Privacy concerns, chronic delays and mounting costs – now an incoming government has decided to shelve an ambitious national care records project, writes PulseToday editor Steve Nowottny.
Not in England, of course – or not yet, at least. But in Germany, after a coalition government won the election, the new health minister Phillipp Rösler has taken the decision to dramatically downsize the country’s £1.5 billion e-health card scheme.
The idea of the scheme – similar in scope but very different in application to the Summary Care Record rollout – was for every citizen to be given an electronic card which held their health data, medical history, prescriptions and insurance status.
The scheme was supposed to have been used by Germany’s 72 million health insurance company customers from January 2006, every time they saw a doctor or went to the pharmacy – but it has been substantially delayed.

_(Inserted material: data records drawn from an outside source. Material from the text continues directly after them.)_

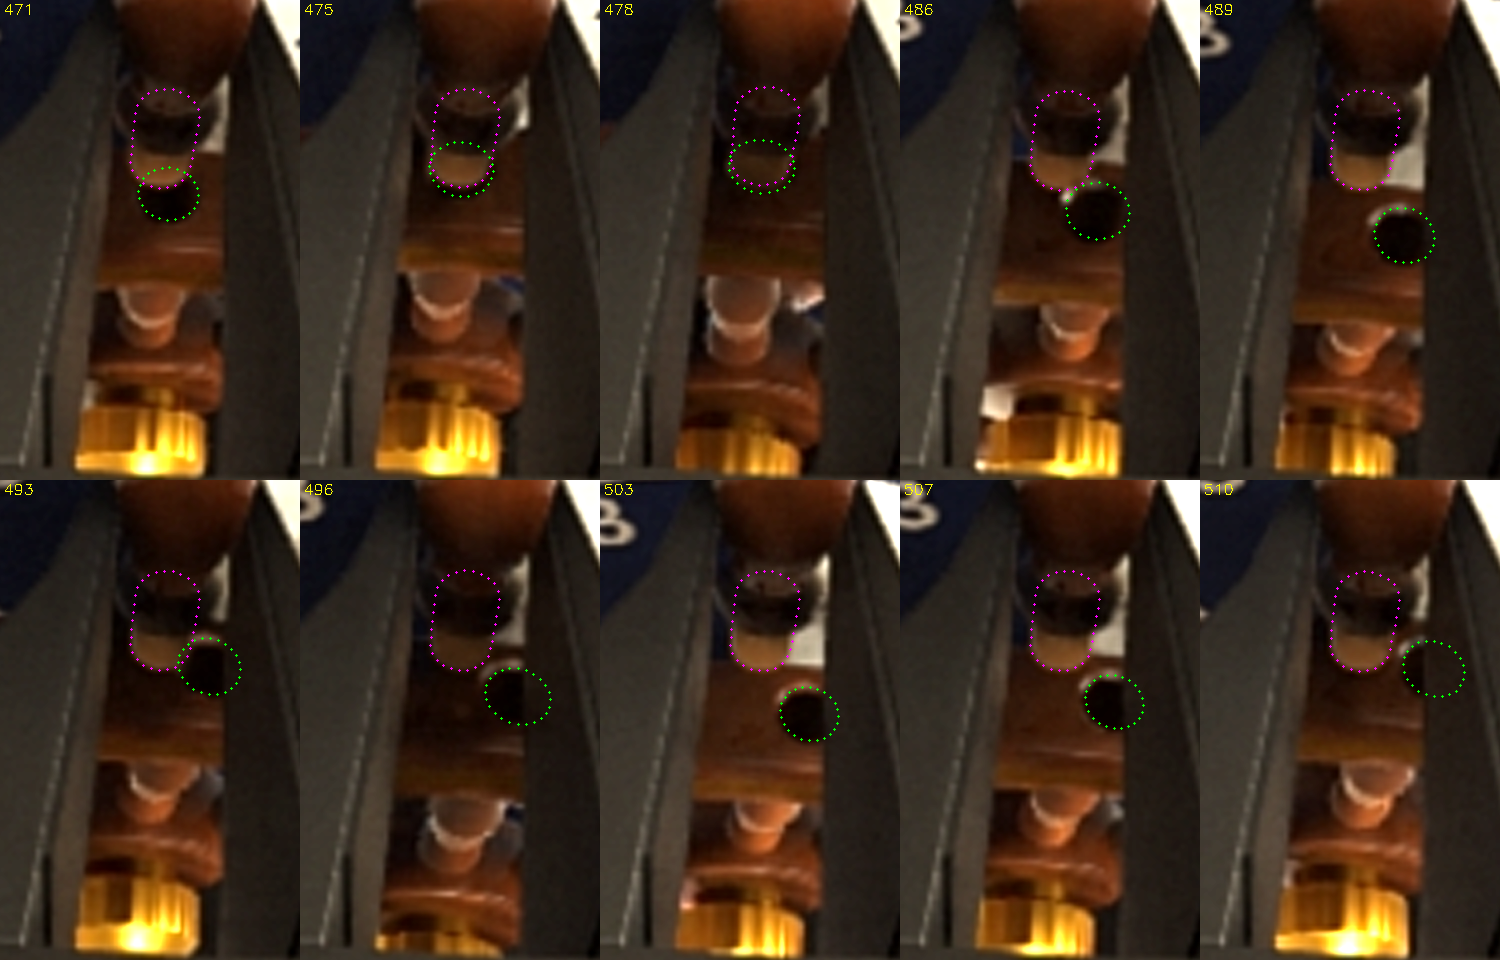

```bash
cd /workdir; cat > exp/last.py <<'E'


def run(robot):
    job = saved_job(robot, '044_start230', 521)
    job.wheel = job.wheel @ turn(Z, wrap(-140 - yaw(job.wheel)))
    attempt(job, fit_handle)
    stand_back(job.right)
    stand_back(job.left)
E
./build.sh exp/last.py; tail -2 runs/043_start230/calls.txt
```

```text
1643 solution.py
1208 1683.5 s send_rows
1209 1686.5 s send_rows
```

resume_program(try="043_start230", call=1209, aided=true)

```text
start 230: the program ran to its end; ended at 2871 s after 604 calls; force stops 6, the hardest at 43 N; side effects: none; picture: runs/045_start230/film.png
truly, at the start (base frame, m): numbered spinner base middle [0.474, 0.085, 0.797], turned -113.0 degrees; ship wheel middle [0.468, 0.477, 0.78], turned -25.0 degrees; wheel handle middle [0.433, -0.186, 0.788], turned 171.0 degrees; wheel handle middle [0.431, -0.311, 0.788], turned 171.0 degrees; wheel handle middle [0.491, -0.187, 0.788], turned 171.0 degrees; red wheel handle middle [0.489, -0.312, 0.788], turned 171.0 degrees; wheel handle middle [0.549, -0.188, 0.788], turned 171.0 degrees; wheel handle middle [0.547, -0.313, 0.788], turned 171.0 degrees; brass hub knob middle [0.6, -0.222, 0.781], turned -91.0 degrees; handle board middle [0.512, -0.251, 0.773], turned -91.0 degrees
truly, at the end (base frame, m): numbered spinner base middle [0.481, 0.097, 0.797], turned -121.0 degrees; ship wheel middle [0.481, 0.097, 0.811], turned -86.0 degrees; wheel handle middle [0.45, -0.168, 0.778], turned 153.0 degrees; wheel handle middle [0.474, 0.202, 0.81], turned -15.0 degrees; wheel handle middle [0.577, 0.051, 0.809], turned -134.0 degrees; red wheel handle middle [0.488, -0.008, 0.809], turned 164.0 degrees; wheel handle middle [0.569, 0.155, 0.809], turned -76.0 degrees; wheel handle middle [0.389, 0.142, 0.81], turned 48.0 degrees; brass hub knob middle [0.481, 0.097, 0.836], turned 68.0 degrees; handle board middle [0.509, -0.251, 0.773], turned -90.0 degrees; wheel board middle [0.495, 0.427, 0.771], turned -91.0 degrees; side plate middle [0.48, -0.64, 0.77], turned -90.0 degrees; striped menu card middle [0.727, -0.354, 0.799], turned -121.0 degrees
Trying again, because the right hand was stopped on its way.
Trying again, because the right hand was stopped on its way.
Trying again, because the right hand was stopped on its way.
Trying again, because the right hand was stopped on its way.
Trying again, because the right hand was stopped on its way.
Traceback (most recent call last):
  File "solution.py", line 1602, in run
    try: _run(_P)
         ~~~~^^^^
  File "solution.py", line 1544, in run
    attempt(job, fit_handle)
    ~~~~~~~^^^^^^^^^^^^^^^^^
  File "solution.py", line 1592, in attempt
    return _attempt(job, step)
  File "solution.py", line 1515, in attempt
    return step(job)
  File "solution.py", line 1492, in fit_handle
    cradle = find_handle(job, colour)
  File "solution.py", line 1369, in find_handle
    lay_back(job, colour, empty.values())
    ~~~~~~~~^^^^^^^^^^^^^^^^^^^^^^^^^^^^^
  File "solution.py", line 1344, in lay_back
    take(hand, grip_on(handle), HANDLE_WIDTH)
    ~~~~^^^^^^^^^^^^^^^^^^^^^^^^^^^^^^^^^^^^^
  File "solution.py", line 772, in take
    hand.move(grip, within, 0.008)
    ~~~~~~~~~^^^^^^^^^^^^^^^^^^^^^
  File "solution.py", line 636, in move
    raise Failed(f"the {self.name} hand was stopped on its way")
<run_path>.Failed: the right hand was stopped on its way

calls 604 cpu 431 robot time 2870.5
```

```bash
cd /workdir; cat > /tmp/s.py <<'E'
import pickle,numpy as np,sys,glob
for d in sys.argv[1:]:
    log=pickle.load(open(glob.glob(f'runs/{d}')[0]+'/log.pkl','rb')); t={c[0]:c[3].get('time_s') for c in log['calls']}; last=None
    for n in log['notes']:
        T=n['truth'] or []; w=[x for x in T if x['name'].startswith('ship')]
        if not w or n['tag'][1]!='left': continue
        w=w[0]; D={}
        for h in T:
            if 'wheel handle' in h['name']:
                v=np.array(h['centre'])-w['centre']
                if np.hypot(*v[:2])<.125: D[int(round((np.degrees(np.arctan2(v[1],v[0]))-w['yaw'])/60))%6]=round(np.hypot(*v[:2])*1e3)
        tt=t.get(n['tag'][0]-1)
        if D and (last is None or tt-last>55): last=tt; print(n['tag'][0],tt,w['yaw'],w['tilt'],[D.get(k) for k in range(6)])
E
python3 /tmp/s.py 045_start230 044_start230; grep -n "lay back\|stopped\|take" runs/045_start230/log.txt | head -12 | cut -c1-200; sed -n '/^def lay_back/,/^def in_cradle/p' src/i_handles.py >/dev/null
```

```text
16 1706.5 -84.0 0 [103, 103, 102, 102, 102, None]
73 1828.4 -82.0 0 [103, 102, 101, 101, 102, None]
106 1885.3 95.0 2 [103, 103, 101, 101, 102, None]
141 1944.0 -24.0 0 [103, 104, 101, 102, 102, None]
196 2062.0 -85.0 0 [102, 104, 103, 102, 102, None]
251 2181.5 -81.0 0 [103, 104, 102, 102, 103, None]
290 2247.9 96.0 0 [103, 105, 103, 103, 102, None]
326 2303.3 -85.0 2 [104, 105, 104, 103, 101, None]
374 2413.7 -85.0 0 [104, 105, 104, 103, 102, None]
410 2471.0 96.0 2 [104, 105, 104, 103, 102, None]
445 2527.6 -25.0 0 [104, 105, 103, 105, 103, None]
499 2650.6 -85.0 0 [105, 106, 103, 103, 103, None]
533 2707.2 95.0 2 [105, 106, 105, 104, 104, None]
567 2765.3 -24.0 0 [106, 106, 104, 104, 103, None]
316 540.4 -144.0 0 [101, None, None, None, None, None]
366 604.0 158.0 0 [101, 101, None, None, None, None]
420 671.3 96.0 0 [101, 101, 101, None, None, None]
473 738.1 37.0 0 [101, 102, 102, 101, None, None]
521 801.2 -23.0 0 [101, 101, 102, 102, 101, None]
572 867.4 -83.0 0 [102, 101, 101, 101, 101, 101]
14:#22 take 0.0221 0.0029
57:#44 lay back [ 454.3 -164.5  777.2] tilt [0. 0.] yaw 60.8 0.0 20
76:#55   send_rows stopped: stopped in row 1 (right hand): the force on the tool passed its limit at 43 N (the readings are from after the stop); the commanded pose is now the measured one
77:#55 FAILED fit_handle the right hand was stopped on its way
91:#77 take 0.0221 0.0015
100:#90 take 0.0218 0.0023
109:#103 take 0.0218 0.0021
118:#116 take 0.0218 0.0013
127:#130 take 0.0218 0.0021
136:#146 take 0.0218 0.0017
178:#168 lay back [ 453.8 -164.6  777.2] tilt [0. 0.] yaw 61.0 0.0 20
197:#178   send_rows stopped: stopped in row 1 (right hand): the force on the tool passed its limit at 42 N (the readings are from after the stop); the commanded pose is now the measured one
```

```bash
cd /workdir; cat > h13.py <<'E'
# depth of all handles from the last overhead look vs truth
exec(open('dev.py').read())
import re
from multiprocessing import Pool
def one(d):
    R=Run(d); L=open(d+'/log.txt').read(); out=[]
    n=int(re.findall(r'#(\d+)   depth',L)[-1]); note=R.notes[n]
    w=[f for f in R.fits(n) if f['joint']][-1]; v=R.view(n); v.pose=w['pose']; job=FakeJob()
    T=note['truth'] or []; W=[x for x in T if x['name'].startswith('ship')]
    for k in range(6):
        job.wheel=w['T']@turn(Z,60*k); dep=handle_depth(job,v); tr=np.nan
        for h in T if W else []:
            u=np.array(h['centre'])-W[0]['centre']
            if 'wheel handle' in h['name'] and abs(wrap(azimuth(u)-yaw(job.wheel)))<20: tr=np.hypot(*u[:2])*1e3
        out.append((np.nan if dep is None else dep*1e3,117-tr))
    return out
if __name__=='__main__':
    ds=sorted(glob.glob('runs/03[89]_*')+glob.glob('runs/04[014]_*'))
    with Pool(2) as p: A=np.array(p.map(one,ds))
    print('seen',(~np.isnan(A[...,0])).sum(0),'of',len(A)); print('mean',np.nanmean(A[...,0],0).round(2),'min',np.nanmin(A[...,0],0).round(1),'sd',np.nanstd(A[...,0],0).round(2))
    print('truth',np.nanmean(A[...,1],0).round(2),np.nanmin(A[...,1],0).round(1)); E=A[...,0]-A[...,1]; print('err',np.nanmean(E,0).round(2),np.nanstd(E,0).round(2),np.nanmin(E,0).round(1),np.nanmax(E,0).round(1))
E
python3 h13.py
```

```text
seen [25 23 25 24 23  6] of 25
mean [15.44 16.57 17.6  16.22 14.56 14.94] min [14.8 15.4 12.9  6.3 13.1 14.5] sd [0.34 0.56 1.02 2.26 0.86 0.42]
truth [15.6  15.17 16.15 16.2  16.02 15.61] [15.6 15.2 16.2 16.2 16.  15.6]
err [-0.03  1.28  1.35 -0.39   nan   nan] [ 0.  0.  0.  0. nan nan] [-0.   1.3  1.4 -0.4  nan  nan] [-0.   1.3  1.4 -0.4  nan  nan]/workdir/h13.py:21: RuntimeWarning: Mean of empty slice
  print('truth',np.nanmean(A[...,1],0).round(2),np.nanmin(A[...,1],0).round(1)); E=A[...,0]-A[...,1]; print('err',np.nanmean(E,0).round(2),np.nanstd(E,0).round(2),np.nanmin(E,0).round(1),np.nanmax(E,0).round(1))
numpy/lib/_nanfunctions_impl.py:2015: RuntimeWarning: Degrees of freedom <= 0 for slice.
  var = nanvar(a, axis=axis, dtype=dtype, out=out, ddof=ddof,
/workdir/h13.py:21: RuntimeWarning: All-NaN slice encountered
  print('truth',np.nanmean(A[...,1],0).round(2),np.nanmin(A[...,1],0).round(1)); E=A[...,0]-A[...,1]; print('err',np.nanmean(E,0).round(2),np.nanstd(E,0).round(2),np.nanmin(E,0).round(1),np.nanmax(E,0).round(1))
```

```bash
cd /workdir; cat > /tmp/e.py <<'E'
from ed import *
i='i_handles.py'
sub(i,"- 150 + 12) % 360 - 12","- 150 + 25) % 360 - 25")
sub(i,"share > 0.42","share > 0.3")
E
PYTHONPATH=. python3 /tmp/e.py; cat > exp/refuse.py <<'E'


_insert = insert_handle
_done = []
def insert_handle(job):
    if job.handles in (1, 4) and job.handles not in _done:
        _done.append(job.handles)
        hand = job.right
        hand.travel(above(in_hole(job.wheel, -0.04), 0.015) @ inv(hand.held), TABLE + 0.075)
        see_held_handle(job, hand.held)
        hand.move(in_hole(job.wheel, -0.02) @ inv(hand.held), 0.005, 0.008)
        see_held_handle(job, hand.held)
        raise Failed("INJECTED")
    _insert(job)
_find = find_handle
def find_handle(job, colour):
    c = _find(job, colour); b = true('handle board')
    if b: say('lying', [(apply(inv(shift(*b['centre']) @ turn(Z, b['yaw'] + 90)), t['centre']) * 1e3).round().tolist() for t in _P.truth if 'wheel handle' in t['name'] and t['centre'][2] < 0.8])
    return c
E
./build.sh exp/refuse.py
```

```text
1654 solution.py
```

‘Doctors and other German health industry experts had raised vocal concerns, over the feasibility of the technology, the costs of buying equipment to read the cards, and the security of the data. Last year, there were even doctors’ marches in the street, in protest to the plans.‘
The scheme hasn’t been abandoned entirely – according to Computer Weekly, ‘cards will continue to be issued in specified trial areas but will contain only the patient’s basic personal data, insurance status, a photograph and a small set of health data in case of emergency if the patients has agreed to this information being put on the card.’ But the move signals a massive reduction in the ambitions of one of the most extensive e-health communication projects in the world.
Will the National Programme for IT, and in particular Summary Care Records, suffer a similar fate?
Many grassroots GPs will no doubt hope that where Germany leads, England follows. But things are not as straightforward as they once were. In fact, over the past few months, as the national rollout of the Summary Care Record reaches a critical phase, GP leaders have been tying themselves in knots trying to work out where exactly they stand on the project.
The BMA was, of course, previously highly critical of the national programme, frequently raising concerns data security and implied patient consent. But in December, Dr Grant Ingrams, chair of the GPC’s IT subcommittee, actually attacked plans to scale it back– warning of a possible impact on patient care.
The RCGP, meanwhile, has swung the other way. In June, the college’s chair Professor Steve Field and vice chair Dr Clare Gerada backed the scheme, saying that: ‘We had concerns over this scheme initially but now believe there are enough checks and balances to make it a significant move forward in patient safety and clinical care.’
This week, though, Professor Field changed tack. ‘It has cost a lot, hasn’t it?’ he told the Westminster Health Forum. ‘The idea was right, but the easier solution is to have local solutions that work and national standards that they adhere to.’
But while GP support is helpful to a massive care record rollout from the centre, both the German experience and our own over the last few years has shown that it’s by no means the deciding factor. Like it or not, the future or otherwise of the UK’s national care records project ultimately will depend on the next Government.
Only time – and a general election – will tell.